The cherry blossoms are a perfect metaphor for my time in Japan. There are days when I am overcome by sadness knowing that I will have to leave this place in four short months. But it’s an enjoyable sadness. There is a beauty in being aware of the transience of my time here. Knowing that I will never be in this place experiencing the same things again has made me appreciate every single moment, just as the fleeting beauty of the cherry blossoms makes them that much more lovely.

Wednesday, April 04, 2007

Let's play bowling

YOU CAN DO IT!! Winning or losing is not a problem. Enjoying is the most important matter. Do you like bowling? Let's play bowling. Breaking down the pins and get hot communication.

This is a massive billboard on the side of a bowling alley in Osaka. I took this photo last week while travelling around Japan with my family.

We were intrigued by the sign's cryptic message so we returned to the bowling alley later that night to "break down the pins." Unfortunately, there was a three-hour wait to get a lane so we left without answering the question that had been plaguing us all afternoon (what is "hot communication" and how can we get some?).

Tuesday, April 03, 2007

The Marchildons do Japan

My family flew back home to Canada this afternoon. I was sad to see them go but happy to have the apartment to myself again.

It was a fun trip. It was also an exhausting trip thanks to a jam-packed schedule that kept us busy every minute of every day. I wanted my family to experience all of the things that have made my time here so wonderful. So I tried to compress the highlights of the past seven months into two weeks.

I took my brother to volleyball practice (but he bowed out after five minutes due to insufferable forearm pain). I took my brother to tennis practice (but he beat the club president so badly that I spent a week apologizing to ease his shame and embarrassment).
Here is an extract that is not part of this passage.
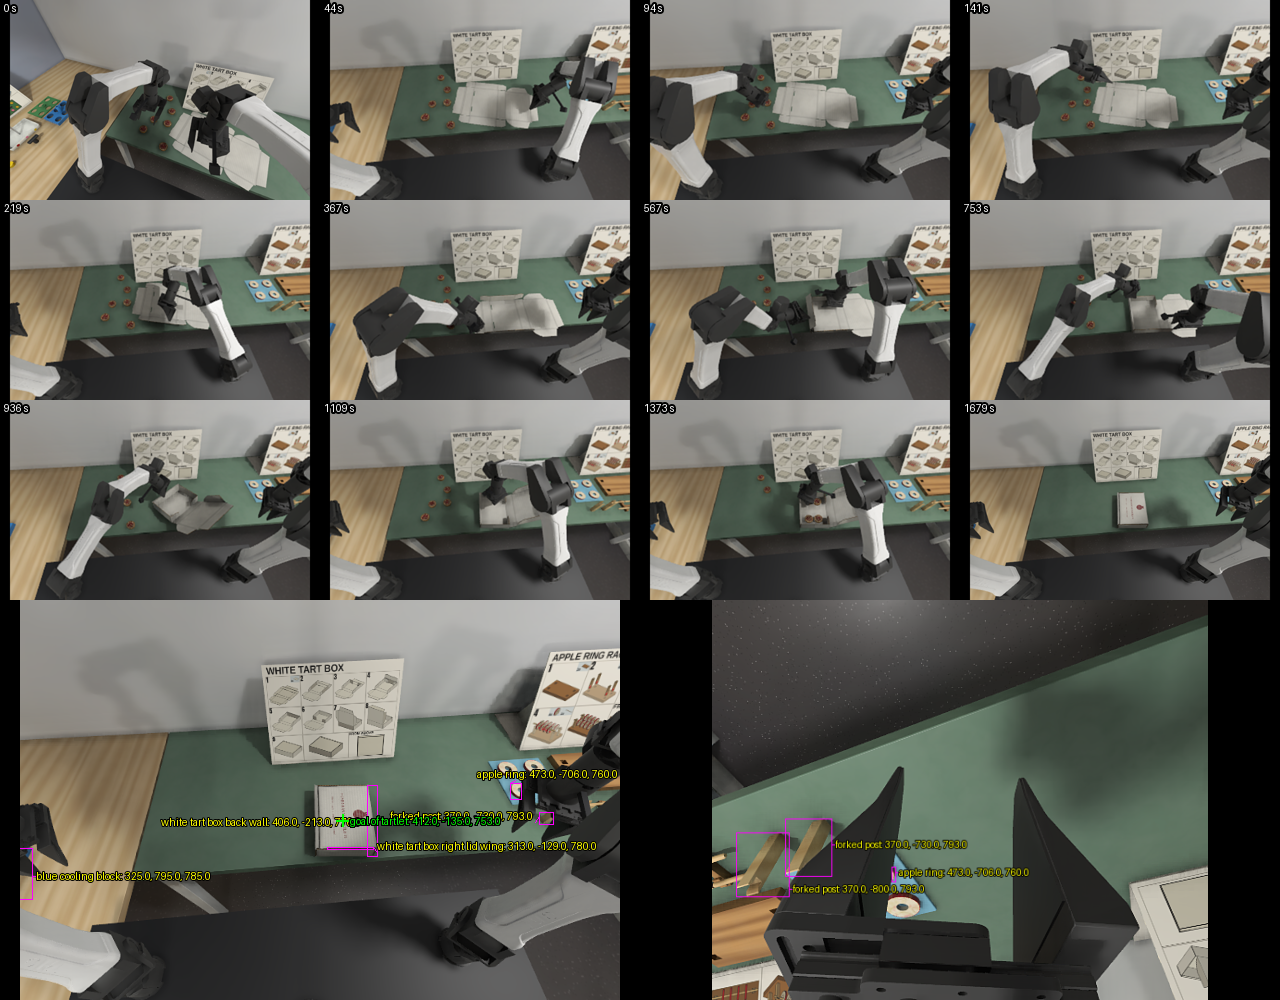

I took my family to visit my school (but one of the teachers invited us to his house for lunch where we drank so much sake we ended up staying five hours).

When people found out my mom, my aunt and my brother were coming to town, everyone wanted to meet them. They were treated like celebrities. My volleyball team hosted a welcome party. So did the Board of Education. My tea ceremony teacher invited us over to her house for (what else?) tea. My friends took us to the local cherry blossom festival. Another friend drove us to Kochi City to see the market, the castle and the beach.

We crammed as much as we could into two weeks. We ate several pounds of sushi and sashimi. We drank gallons of sake and beer. We sang karaoke. We went for long walks on narrow mountain roads. We slept side-by-side on futons on the floor. We took pictures of quirky English signs (my personal favourite was the massive billboard on the side of a bowling alley in Osaka that read, “Do you like bowling? Let’s play bowling. Breaking down the pins and get hot communication.”).

The highlight of the trip wasn’t the temples of Kyoto or the bright lights of Osaka but the kindness and generosity showered on us by the people of my town. Which probably explains why this photo of my Canadian family with my Japanese family is my favourite picture of the whole trip.